Manufacturers have passed their higher costs on to consumers, though that hasn’t seemed to stem the demand for goods, Vyas said. The increase is hitting not just the teak furniture you bought, imported from Indonesia, but also the running shoes and dress shirts you bought from a local retailer.
Goods are taking longer to arrive. Handfield said he realized this summer that he needed a new refrigerator, so he ordered one in August. It’s not due until December. Some retailers are urging consumers to buy their holiday gifts now, while there’s still plenty of time for them to be delivered.
Some items are becoming harder to find. Although we’re not seeing as many empty store shelves as we did in the early days of the pandemic, shortages are cropping up in unexpected places. For example, printers, game consoles and rental cars are harder to come by, all thanks to the semiconductor drought.
More price inflation is expected. “You have this constant pressure of not having enough resources, strong demand,” Vyas said.
How long will it last?
Experts say it will take a while — maybe six months, maybe more than a year — before the supply chain can work its way through the backlog.
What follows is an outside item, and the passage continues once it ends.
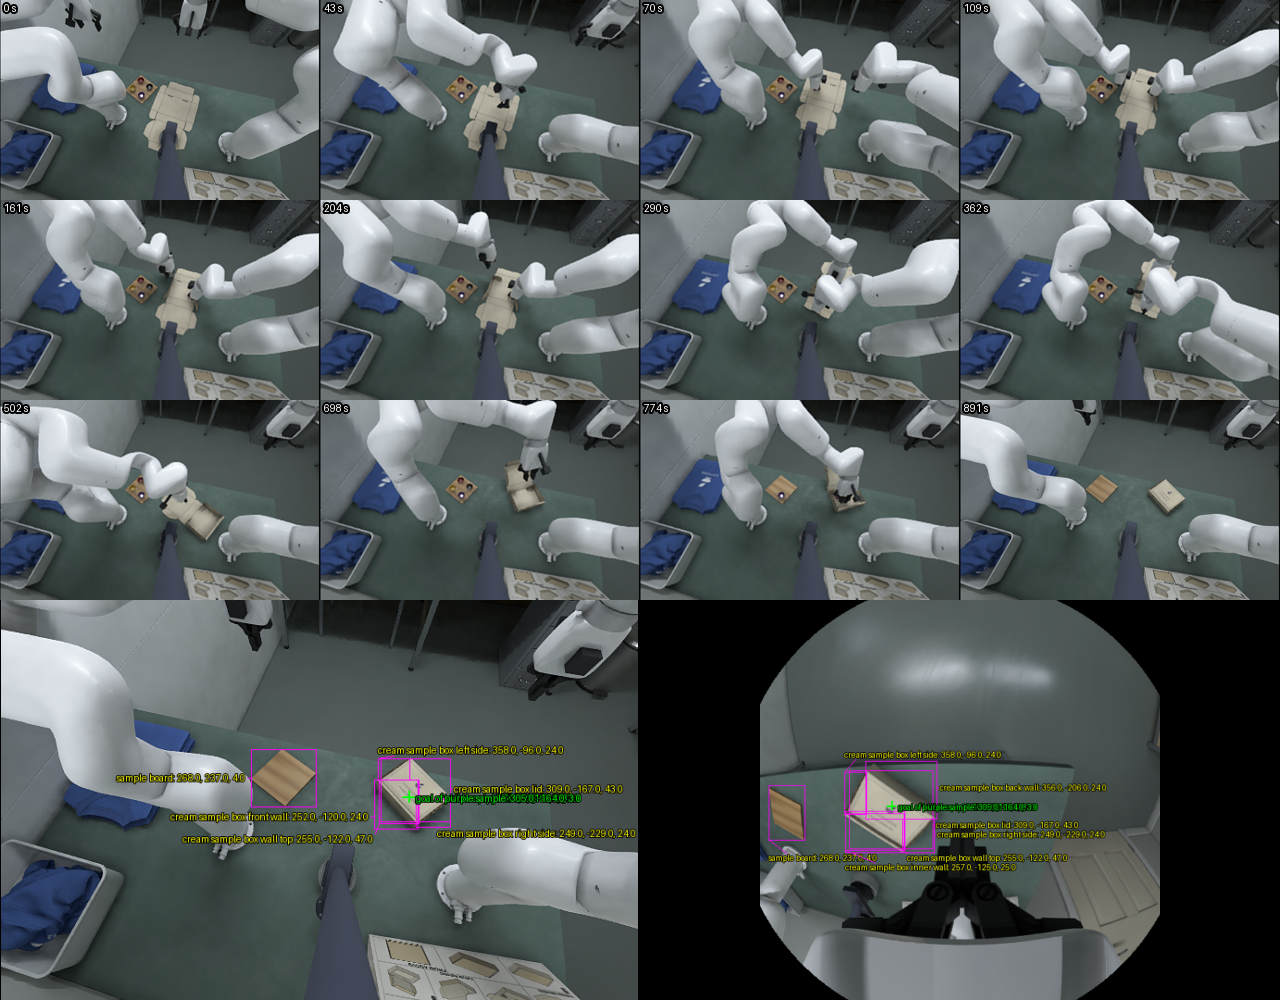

“We have these orders coming in, we can’t work them off because we’re facing these labor shortages,” DeHoratius said. “Unless they stop coming in, it doesn’t allow us the time to get it through.”
Some companies have even tried to hedge their bets by placing multiple orders for the same products from different factories. But that still requires shipping capacity to get the products to store shelves on time.
How will this be resolved? Some economists argue that the convulsions in the shipping market will encourage U.S. manufacturers to shift more of their outsourced work from Asia to Mexico. But that’s a long-term fix. In the near term, experts say that repairing the supply chain will require addressing every part of it and not focusing on just one part of the process.
For example, factory employees who work on manufacturing and raw materials processing need to be vaccinated to stop outbreaks.
Ports need to expand hours so that more containers can be offloaded. The Biden administration announced a move in that direction Wednesday, saying the Port of Los Angeles would start operating around the clock, similar to moves made at the Port of Long Beach.
Vyas likened the supply chain to a symphony, in which every piece must play its position for the whole ensemble to be successful.
“We’re doing this in a silo — one touch point at a time — rather than as a system,” he said. “It needs to balance this out.”